Mit müden Schritten geht Lucilla schon lange vor der achten Stunde am Rhenus entlang und blickt ohne Ziel auf den Fluss. Sie hat es in der Regia nicht mehr ausgehalten, eingeengt von kalten Mauern, nutzlos und sinnlos herumsitzend, in Erinnerungen und Gedanken versinkend. Sie zieht den dicken Wollstoff ihres Mantels näher an sich heran und schlingt ihre Arme um ihren Körper. Mit der Nachricht von Tertias Tod hat sich die Provinz endlich dahin gewandelt, was alle Welt von ihr erwartet, zu sein.
Der Bruch ist so hart, wie von Weiß nach Schwarz und doch liegt es nicht an Germania selbst, als mehr an Lucilla. Wo sie hinblickt stehen nur noch dürre, kahle Bäume, deren zitternde Äste mit Frost gespickt sind und deren braune Blätter um sie herum am Boden liegen und langsam vor sich hinfaulen. Der Rhenus glitzert nicht mehr verführerisch in der Sonne, sondern nur noch eisig und beängstigend, als wolle er jeden Augenblick seine gierigen Arme um das nächste Schiff legen, es in seine Fluten hinabziehen und alles Leben was an Bord ist mit sich reißen bis fort in das Land der freien Germanen. Der Himmel ist ein einziges Geschmisch aus grauen und noch graueren Wolken und es scheint Lucilla, als wären bereits Wochen vergangen, seit Juppiter den letzten Sonnenstrahl in diese Welt entlassen hat. Zusätzlich zerrt die eisige Kälte an allem, wie nahe Lucilla auch den Feuerschalen rückt, das Zittern ihres Körpers hört nicht auf.
Sie sehnt sich zurück nach Rom, in den milden Winter der Hauptstadt, in der das Leben niemals stillsteht, schon gar nicht aufgrund von Jahreszeiten. In Rom bleibt keine Zeit zu Trauern - wie auch, wo es den Klageweibern im Pomerium nichteinmal erlaubt ist zu Weinen - in Rom geht das Leben immer weiter, immer schneller, bis man eines Tages selbst umfällt.

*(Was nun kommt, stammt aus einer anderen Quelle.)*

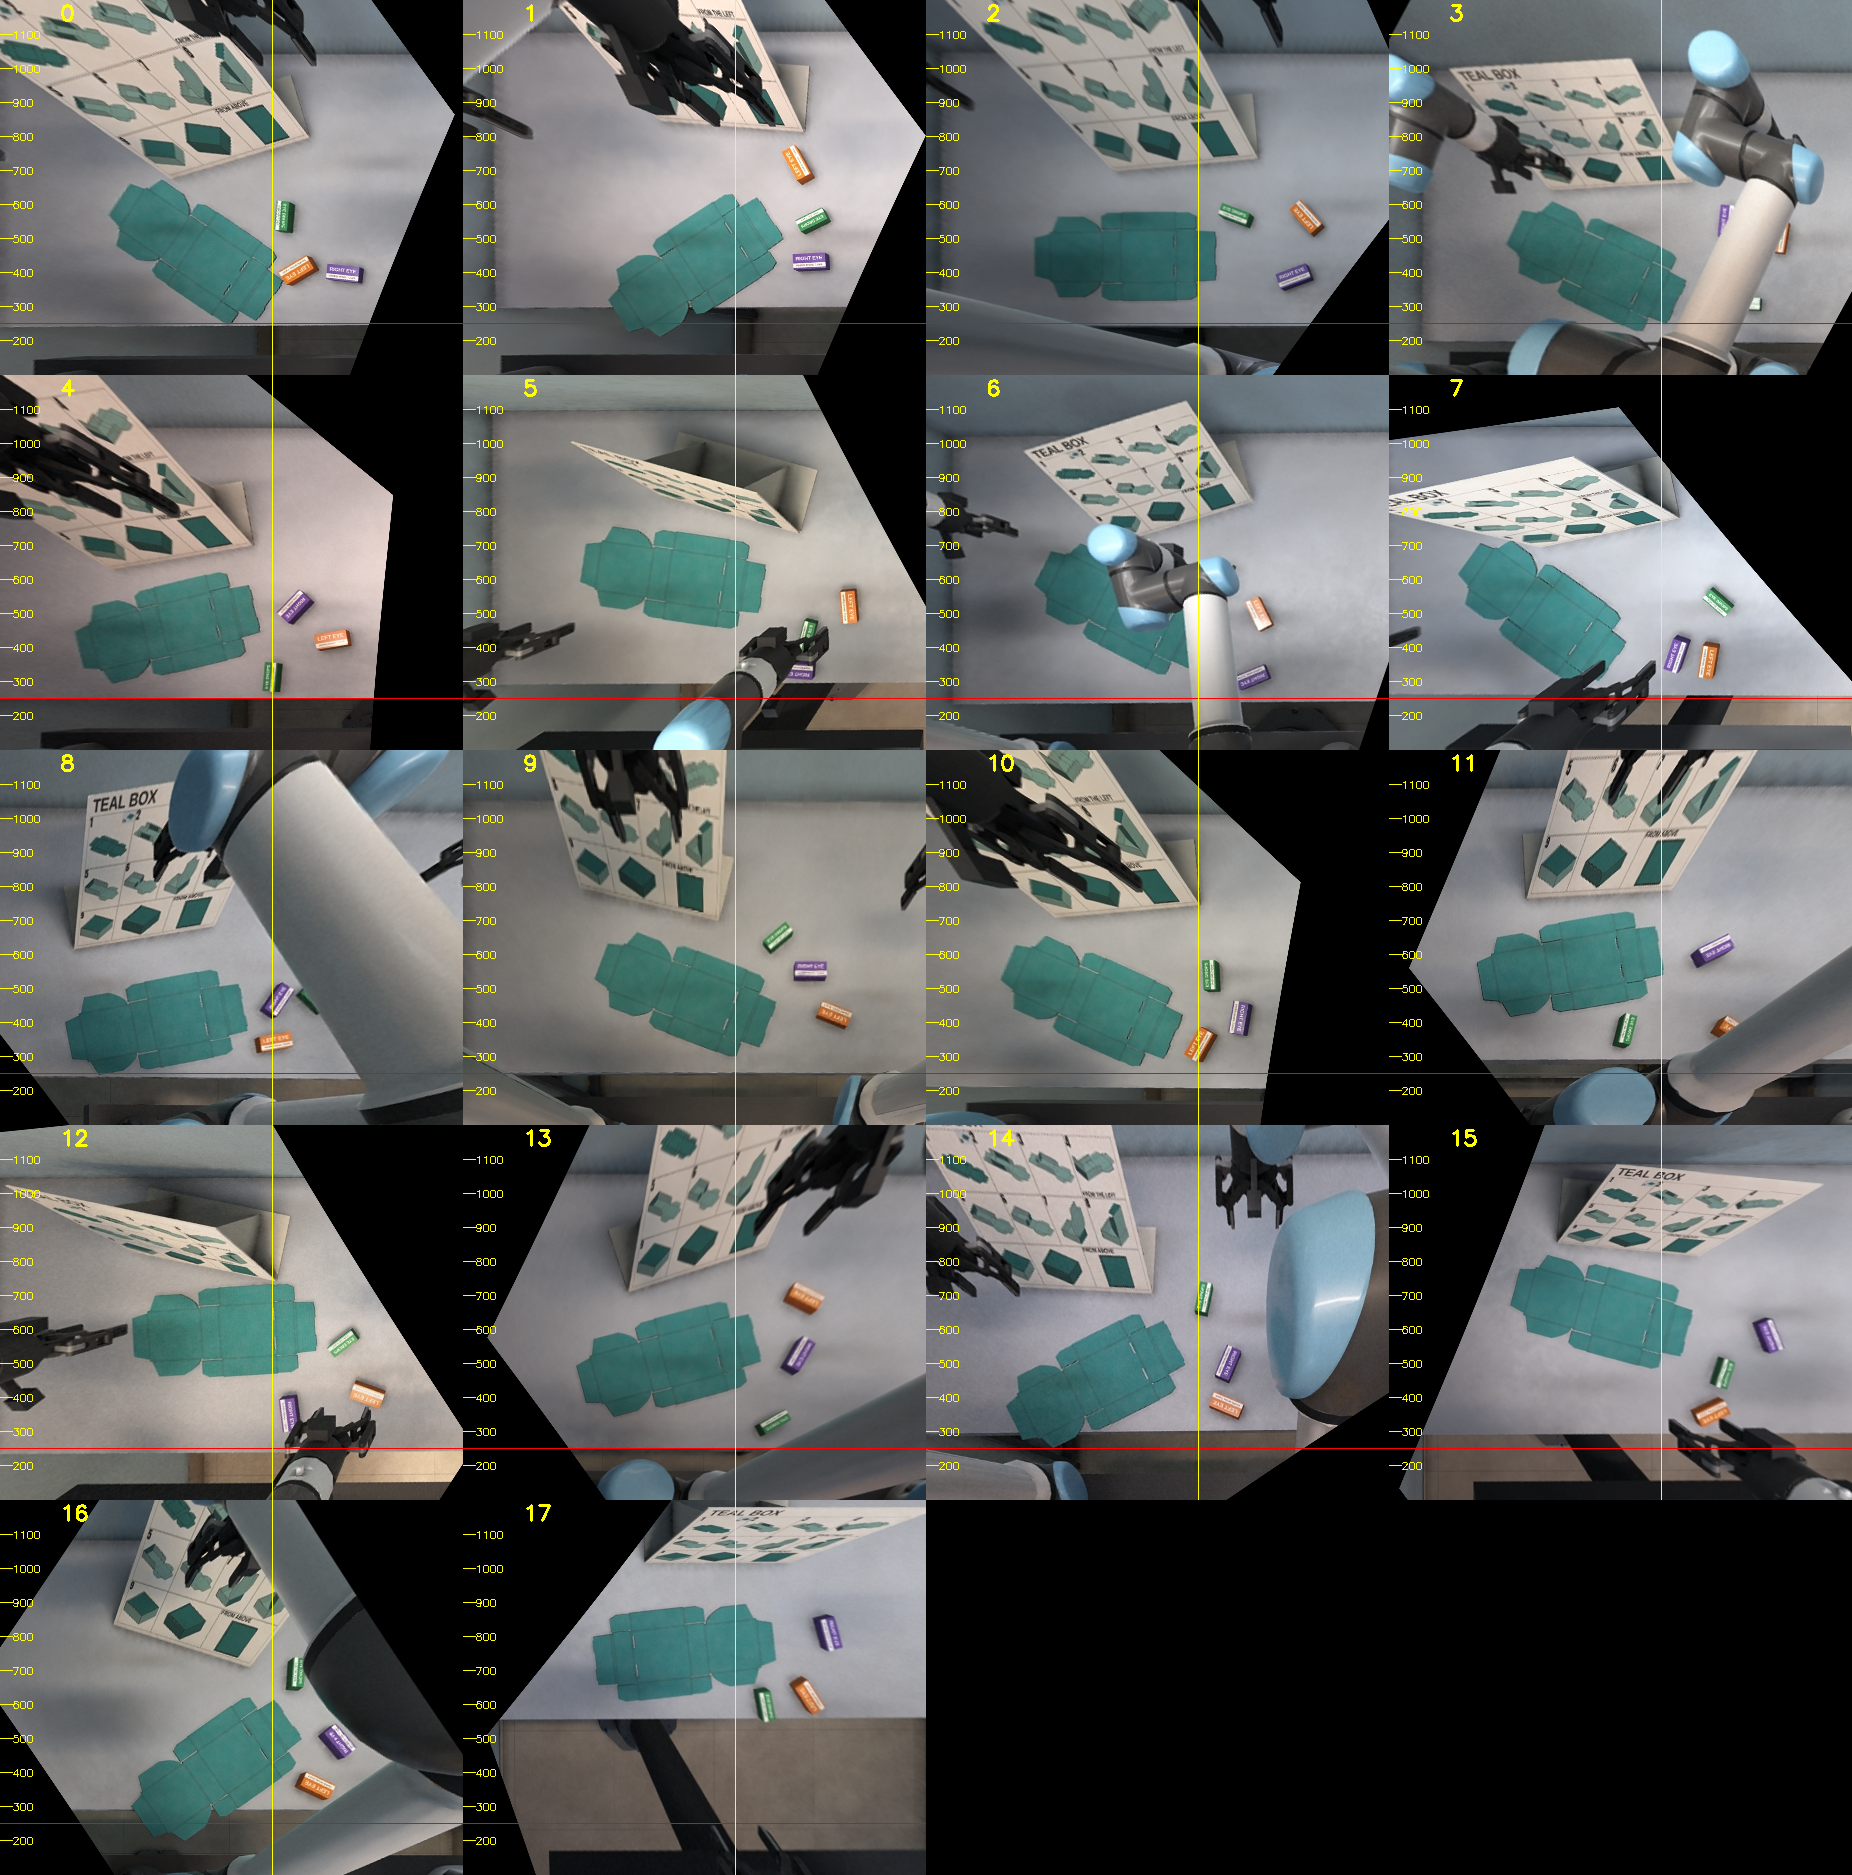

Sie sehnt sich nach Tarraco, nach dem feinen Sandstrand, der auch im Winter noch warm genug ist, als dass man sich darauf setzen kann und den Blick über das endlose Meer schweifen lassen kann, die Gedanken in die unendliche Ferne schweifend. Nach der Lebendigkeit der hispanischen Stadt, die immer ihre Heimat war und dies immer sein würde, die trotz ihrer Beschaulichkeit es tief in Lucillas Herzen immer mit Rom würde aufnehmen können.
Sie sehnt sich danach, in die Casa Germanica einzuziehen und endlich ein Leben in halbwegs geordneten Bahnen zu führen. Ungewissheit, dies ist es, was ihr am meisten zu schaffen macht. Sie möchte endlich das Leben einer römischen Frau führen, deren größte Sorge es ist auszuwählen, ob die neuen Vorhänge der Casa in rot oder doch eher in gelb besser zur Farbe der Wände passen.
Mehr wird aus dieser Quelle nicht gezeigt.